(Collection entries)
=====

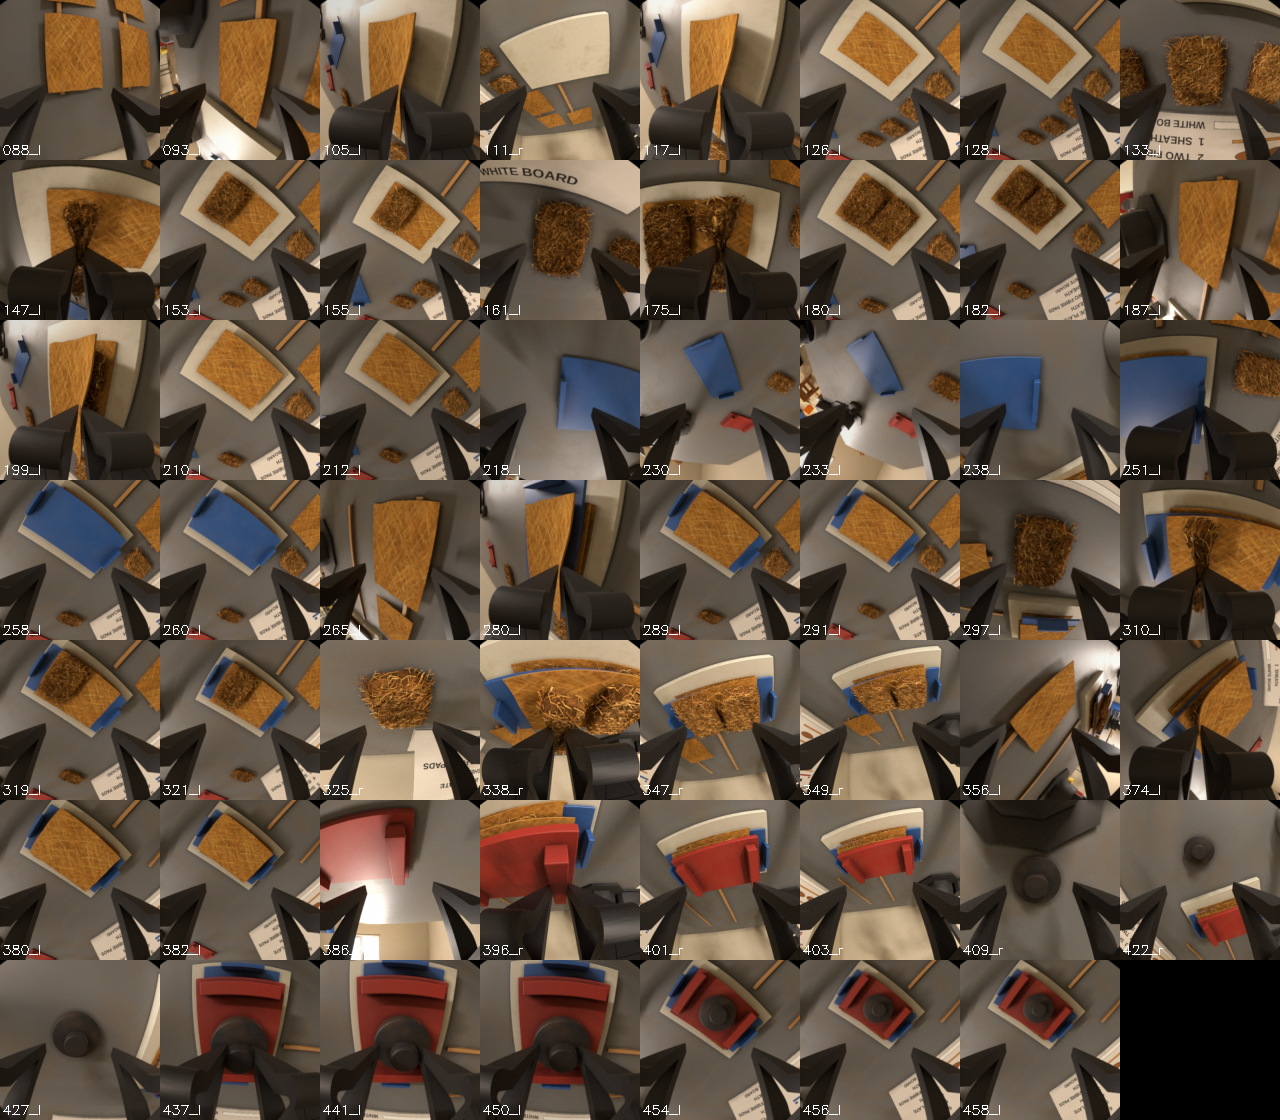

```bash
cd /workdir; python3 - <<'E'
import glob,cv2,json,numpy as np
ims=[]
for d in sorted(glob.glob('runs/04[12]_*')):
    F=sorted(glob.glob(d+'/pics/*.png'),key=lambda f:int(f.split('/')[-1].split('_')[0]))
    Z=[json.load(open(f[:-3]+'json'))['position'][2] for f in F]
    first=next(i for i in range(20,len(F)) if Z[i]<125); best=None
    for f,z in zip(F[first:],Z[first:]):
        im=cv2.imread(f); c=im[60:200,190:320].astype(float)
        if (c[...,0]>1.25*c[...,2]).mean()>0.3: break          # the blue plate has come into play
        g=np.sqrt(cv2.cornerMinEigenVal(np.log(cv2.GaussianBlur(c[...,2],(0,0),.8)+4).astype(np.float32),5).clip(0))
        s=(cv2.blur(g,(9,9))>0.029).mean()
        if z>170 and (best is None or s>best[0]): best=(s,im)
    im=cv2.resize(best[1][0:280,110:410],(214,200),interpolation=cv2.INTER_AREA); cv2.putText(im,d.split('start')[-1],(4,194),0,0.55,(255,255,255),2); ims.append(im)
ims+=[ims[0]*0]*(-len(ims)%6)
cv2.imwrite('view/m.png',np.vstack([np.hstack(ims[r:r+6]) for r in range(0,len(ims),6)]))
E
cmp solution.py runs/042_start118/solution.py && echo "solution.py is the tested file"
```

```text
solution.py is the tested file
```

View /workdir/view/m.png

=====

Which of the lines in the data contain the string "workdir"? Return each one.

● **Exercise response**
cd /workdir; python3 - <<'E'
View /workdir/view/m.png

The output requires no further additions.